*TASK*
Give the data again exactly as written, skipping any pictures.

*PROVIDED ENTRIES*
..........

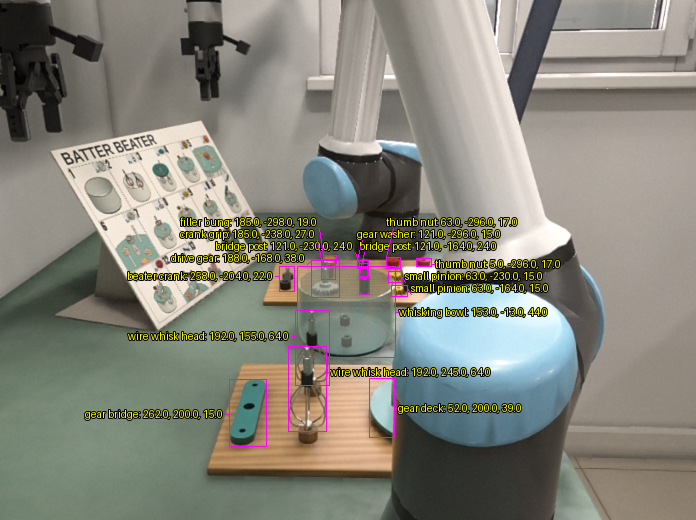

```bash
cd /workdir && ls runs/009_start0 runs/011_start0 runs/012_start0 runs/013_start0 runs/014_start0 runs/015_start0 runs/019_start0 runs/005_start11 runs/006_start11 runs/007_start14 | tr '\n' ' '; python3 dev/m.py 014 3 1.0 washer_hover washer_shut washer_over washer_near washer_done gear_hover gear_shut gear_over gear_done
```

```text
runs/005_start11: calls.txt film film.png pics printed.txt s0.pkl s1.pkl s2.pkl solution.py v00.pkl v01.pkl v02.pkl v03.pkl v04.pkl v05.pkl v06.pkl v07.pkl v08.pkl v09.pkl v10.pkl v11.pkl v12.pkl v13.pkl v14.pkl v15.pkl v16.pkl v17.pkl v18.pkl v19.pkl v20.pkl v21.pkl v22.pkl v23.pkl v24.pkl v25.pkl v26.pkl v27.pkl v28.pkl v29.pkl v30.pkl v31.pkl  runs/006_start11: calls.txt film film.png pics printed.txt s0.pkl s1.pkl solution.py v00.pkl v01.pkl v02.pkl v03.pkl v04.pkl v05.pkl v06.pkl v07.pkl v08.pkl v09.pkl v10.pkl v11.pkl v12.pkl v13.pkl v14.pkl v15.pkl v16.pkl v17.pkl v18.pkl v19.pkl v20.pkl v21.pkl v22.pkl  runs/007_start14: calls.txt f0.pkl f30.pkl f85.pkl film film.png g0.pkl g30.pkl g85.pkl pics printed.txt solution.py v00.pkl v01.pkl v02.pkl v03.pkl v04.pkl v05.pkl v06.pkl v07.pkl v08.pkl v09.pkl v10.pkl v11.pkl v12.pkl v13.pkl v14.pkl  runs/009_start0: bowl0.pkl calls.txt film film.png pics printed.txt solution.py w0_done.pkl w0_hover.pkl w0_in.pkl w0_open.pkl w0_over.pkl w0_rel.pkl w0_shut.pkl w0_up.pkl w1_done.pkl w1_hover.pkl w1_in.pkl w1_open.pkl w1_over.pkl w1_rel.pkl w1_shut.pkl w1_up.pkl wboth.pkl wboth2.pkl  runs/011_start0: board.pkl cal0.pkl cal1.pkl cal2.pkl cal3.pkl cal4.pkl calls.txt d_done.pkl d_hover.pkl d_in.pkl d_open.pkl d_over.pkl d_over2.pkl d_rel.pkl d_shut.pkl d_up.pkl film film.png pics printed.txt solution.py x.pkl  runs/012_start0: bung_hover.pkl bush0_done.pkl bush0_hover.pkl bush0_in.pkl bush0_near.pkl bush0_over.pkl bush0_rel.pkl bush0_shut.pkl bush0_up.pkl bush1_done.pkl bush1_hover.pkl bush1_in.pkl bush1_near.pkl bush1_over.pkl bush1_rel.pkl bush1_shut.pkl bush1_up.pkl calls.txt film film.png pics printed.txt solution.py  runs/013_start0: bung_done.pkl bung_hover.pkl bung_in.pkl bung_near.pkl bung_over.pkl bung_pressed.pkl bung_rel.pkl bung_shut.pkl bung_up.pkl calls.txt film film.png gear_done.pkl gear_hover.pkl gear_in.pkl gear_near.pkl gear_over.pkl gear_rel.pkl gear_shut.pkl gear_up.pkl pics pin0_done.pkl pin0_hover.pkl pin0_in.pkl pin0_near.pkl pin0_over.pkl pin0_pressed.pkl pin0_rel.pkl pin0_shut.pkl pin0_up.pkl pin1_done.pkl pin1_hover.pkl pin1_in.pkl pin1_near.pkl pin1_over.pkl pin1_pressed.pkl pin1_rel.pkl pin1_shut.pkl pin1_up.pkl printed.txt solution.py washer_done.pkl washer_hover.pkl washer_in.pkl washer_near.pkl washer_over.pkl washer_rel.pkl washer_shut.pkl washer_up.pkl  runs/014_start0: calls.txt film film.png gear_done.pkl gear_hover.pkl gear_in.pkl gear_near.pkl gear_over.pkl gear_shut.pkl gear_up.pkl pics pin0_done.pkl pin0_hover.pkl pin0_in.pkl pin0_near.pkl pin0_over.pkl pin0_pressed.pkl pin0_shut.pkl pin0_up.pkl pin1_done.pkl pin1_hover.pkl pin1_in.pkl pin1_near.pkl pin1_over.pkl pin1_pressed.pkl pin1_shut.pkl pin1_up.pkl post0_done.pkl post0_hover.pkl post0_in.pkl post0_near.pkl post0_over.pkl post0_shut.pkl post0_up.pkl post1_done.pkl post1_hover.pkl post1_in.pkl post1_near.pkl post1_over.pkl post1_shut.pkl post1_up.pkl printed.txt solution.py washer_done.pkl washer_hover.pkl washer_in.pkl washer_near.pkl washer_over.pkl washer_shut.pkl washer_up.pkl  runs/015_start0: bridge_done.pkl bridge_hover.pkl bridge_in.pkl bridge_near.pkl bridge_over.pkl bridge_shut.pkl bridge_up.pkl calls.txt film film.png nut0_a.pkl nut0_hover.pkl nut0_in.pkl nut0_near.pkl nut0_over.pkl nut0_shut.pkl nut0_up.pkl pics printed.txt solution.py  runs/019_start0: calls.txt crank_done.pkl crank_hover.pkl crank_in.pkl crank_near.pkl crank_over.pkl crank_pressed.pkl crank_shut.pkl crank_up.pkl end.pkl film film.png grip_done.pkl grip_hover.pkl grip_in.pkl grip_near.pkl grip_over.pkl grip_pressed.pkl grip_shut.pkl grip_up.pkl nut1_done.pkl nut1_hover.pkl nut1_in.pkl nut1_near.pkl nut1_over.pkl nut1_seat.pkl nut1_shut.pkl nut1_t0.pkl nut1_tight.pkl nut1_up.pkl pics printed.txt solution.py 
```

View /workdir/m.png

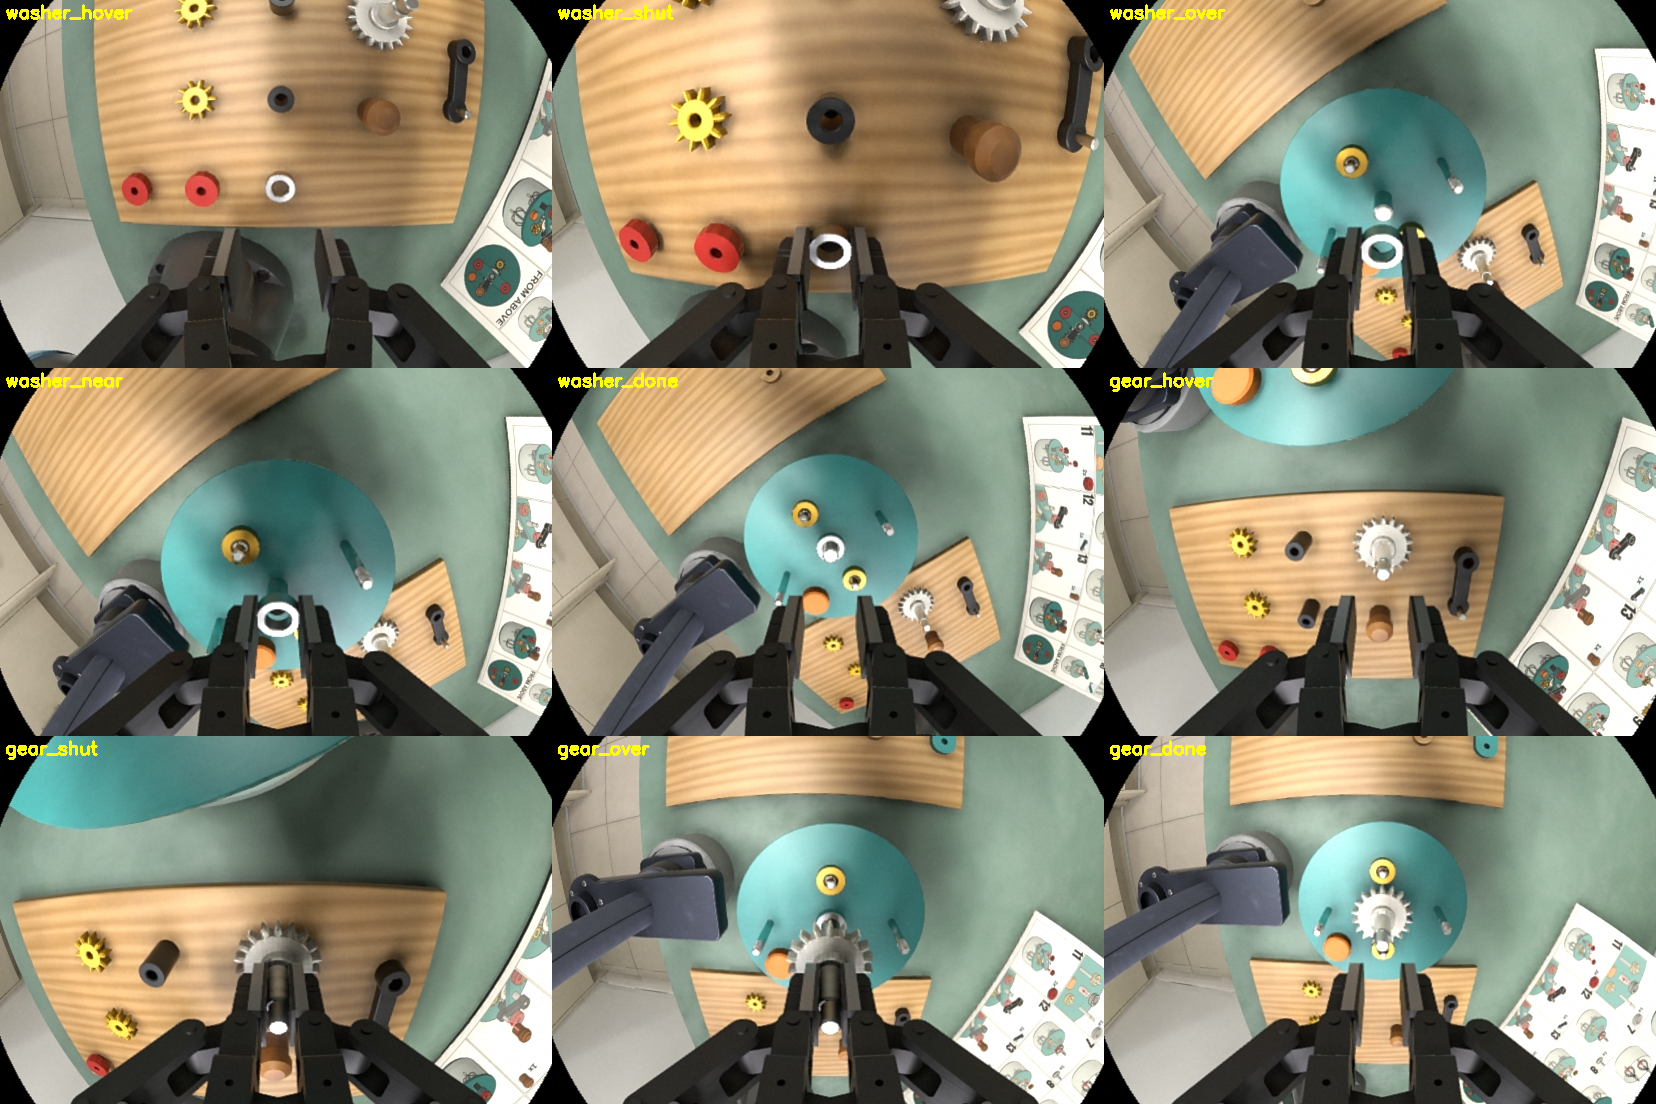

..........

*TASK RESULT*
```bash
cd /workdir && ls runs/009_start0 runs/011_start0 runs/012_start0 runs/013_start0 runs/014_start0 runs/015_start0 runs/019_start0 runs/005_start11 runs/006_start11 runs/007_start14 | tr '\n' ' '; python3 dev/m.py 014 3 1.0 washer_hover washer_shut washer_over washer_near washer_done gear_hover gear_shut gear_over gear_done
```

```text
runs/005_start11: calls.txt film film.png pics printed.txt s0.pkl s1.pkl s2.pkl solution.py v00.pkl v01.pkl v02.pkl v03.pkl v04.pkl v05.pkl v06.pkl v07.pkl v08.pkl v09.pkl v10.pkl v11.pkl v12.pkl v13.pkl v14.pkl v15.pkl v16.pkl v17.pkl v18.pkl v19.pkl v20.pkl v21.pkl v22.pkl v23.pkl v24.pkl v25.pkl v26.pkl v27.pkl v28.pkl v29.pkl v30.pkl v31.pkl  runs/006_start11: calls.txt film film.png pics printed.txt s0.pkl s1.pkl solution.py v00.pkl v01.pkl v02.pkl v03.pkl v04.pkl v05.pkl v06.pkl v07.pkl v08.pkl v09.pkl v10.pkl v11.pkl v12.pkl v13.pkl v14.pkl v15.pkl v16.pkl v17.pkl v18.pkl v19.pkl v20.pkl v21.pkl v22.pkl  runs/007_start14: calls.txt f0.pkl f30.pkl f85.pkl film film.png g0.pkl g30.pkl g85.pkl pics printed.txt solution.py v00.pkl v01.pkl v02.pkl v03.pkl v04.pkl v05.pkl v06.pkl v07.pkl v08.pkl v09.pkl v10.pkl v11.pkl v12.pkl v13.pkl v14.pkl  runs/009_start0: bowl0.pkl calls.txt film film.png pics printed.txt solution.py w0_done.pkl w0_hover.pkl w0_in.pkl w0_open.pkl w0_over.pkl w0_rel.pkl w0_shut.pkl w0_up.pkl w1_done.pkl w1_hover.pkl w1_in.pkl w1_open.pkl w1_over.pkl w1_rel.pkl w1_shut.pkl w1_up.pkl wboth.pkl wboth2.pkl  runs/011_start0: board.pkl cal0.pkl cal1.pkl cal2.pkl cal3.pkl cal4.pkl calls.txt d_done.pkl d_hover.pkl d_in.pkl d_open.pkl d_over.pkl d_over2.pkl d_rel.pkl d_shut.pkl d_up.pkl film film.png pics printed.txt solution.py x.pkl  runs/012_start0: bung_hover.pkl bush0_done.pkl bush0_hover.pkl bush0_in.pkl bush0_near.pkl bush0_over.pkl bush0_rel.pkl bush0_shut.pkl bush0_up.pkl bush1_done.pkl bush1_hover.pkl bush1_in.pkl bush1_near.pkl bush1_over.pkl bush1_rel.pkl bush1_shut.pkl bush1_up.pkl calls.txt film film.png pics printed.txt solution.py  runs/013_start0: bung_done.pkl bung_hover.pkl bung_in.pkl bung_near.pkl bung_over.pkl bung_pressed.pkl bung_rel.pkl bung_shut.pkl bung_up.pkl calls.txt film film.png gear_done.pkl gear_hover.pkl gear_in.pkl gear_near.pkl gear_over.pkl gear_rel.pkl gear_shut.pkl gear_up.pkl pics pin0_done.pkl pin0_hover.pkl pin0_in.pkl pin0_near.pkl pin0_over.pkl pin0_pressed.pkl pin0_rel.pkl pin0_shut.pkl pin0_up.pkl pin1_done.pkl pin1_hover.pkl pin1_in.pkl pin1_near.pkl pin1_over.pkl pin1_pressed.pkl pin1_rel.pkl pin1_shut.pkl pin1_up.pkl printed.txt solution.py washer_done.pkl washer_hover.pkl washer_in.pkl washer_near.pkl washer_over.pkl washer_rel.pkl washer_shut.pkl washer_up.pkl  runs/014_start0: calls.txt film film.png gear_done.pkl gear_hover.pkl gear_in.pkl gear_near.pkl gear_over.pkl gear_shut.pkl gear_up.pkl pics pin0_done.pkl pin0_hover.pkl pin0_in.pkl pin0_near.pkl pin0_over.pkl pin0_pressed.pkl pin0_shut.pkl pin0_up.pkl pin1_done.pkl pin1_hover.pkl pin1_in.pkl pin1_near.pkl pin1_over.pkl pin1_pressed.pkl pin1_shut.pkl pin1_up.pkl post0_done.pkl post0_hover.pkl post0_in.pkl post0_near.pkl post0_over.pkl post0_shut.pkl post0_up.pkl post1_done.pkl post1_hover.pkl post1_in.pkl post1_near.pkl post1_over.pkl post1_shut.pkl post1_up.pkl printed.txt solution.py washer_done.pkl washer_hover.pkl washer_in.pkl washer_near.pkl washer_over.pkl washer_shut.pkl washer_up.pkl  runs/015_start0: bridge_done.pkl bridge_hover.pkl bridge_in.pkl bridge_near.pkl bridge_over.pkl bridge_shut.pkl bridge_up.pkl calls.txt film film.png nut0_a.pkl nut0_hover.pkl nut0_in.pkl nut0_near.pkl nut0_over.pkl nut0_shut.pkl nut0_up.pkl pics printed.txt solution.py  runs/019_start0: calls.txt crank_done.pkl crank_hover.pkl crank_in.pkl crank_near.pkl crank_over.pkl crank_pressed.pkl crank_shut.pkl crank_up.pkl end.pkl film film.png grip_done.pkl grip_hover.pkl grip_in.pkl grip_near.pkl grip_over.pkl grip_pressed.pkl grip_shut.pkl grip_up.pkl nut1_done.pkl nut1_hover.pkl nut1_in.pkl nut1_near.pkl nut1_over.pkl nut1_seat.pkl nut1_shut.pkl nut1_t0.pkl nut1_tight.pkl nut1_up.pkl pics printed.txt solution.py 
```

View /workdir/m.png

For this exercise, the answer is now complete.